In a decision which highlights the pitfalls of employers representing themselves in the Fair Work Commission (FWC), a business has been ordered to pay a former employee’s legal costs after unsuccessfully attempting to defend an unfair dismissal case.
The employer (who shall remain nameless) decided not to engage legal representatives to defend the unfair dismissal case, despite the employee having engaged solicitors to act for him. The business was represented by its Managing Director during both the conciliation conference and the subsequent hearing.
There were a number of deficiencies in the business’s defence of the claim, including:
- it failed to appreciate its exposure to an adverse outcome (i.e. the risk of losing the case), which led it to take an aggressive stance during the conciliation;
- it then reneged on a settlement agreement (of two weeks’ pay) that had been reached during the conciliation conference;
- it failed to ensure its communications regarding settlement were marked ‘without prejudice’;
- in the process of reneging on that settlement, the business disclosed details of the settlement offers in ‘open’ correspondence sent to the Commission;
- it relied on a number of witness statements during the hearing, but those witnesses then failed to attend the hearing to give evidence (meaning they could not be cross-examined and resulting in the Commission attributing “limited weight” to their evidence);
- it was apparent that the witnesses had reviewed each other’s statements in the process of preparing their own, thereby affecting the credibility of the evidence (and therefore its weight); and
- the oral witness testimony given by the Managing Director during the hearing contradicted parts of the other witness statements.
Unsurprisingly, the employer lost the unfair dismissal case and was ordered to pay compensation to the employee in the amount of $10,695 (approximately 13 weeks’ pay). The employer’s interests were further damaged when the Managing Director failed to advance relevant submissions on the issue of compensation, but instead sought to re-agitate the merits of the case.
Adding insult to injury, the employee then sought a cost order against the business, arguing it had acted unreasonably during the proceedings. The Managing Director yet again represented the business during the costs hearing.
The costs application was successful, with the Commission finding that the business acted unreasonably when it reneged on the “entirely reasonable” settlement struck during conciliation without any proper basis for doing so. A costs order in the amount of almost $3,000 was ordered against the business (on top of the $10,695 in compensation).
Lessons to be learned
It is understandable that some businesses look to avoid the use of lawyers as a way to minimise their costs, or due to a belief they are unnecessary. However, this case highlights many of the problems that play out when businesses attempt to represent themselves in the FWC.
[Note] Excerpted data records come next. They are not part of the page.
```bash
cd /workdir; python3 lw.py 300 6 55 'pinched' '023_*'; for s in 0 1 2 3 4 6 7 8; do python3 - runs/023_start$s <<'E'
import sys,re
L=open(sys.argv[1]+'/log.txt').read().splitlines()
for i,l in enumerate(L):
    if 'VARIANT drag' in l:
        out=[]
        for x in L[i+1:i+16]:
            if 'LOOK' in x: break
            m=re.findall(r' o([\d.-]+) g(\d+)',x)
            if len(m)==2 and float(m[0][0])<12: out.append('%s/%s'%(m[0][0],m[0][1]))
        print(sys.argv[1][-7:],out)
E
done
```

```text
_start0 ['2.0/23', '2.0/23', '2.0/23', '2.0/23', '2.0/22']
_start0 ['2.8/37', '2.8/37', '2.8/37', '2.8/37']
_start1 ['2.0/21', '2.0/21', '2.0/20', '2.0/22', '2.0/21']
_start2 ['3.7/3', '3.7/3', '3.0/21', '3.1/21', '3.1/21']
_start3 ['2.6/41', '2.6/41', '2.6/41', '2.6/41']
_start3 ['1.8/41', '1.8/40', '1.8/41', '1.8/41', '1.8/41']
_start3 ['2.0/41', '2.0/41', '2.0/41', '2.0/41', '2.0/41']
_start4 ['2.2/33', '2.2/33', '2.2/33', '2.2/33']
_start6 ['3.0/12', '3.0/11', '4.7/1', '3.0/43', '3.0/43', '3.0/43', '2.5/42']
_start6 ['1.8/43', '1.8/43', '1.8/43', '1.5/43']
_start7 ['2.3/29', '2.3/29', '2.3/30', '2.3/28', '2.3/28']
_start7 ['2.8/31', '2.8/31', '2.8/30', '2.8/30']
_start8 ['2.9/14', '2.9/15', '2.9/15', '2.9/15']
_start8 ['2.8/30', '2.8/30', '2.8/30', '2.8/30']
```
While this might seem to be a self-serving comment, the reality for businesses is that proceedings in the FWC (particularly hearings or arbitrations) continue to be conducted in a formal manner, and those without a working understanding of the rules of evidence, legal privilege or the Fair Work Act, or those without experience in court advocacy, will often not be able to best protect the business’s legal interests.
This case highlights the importance of obtaining specialist legal or other advice, and the value in doing so at an early stage, particularly when one considers the financial and reputational consequences associated with an adverse outcome in a FWC matter.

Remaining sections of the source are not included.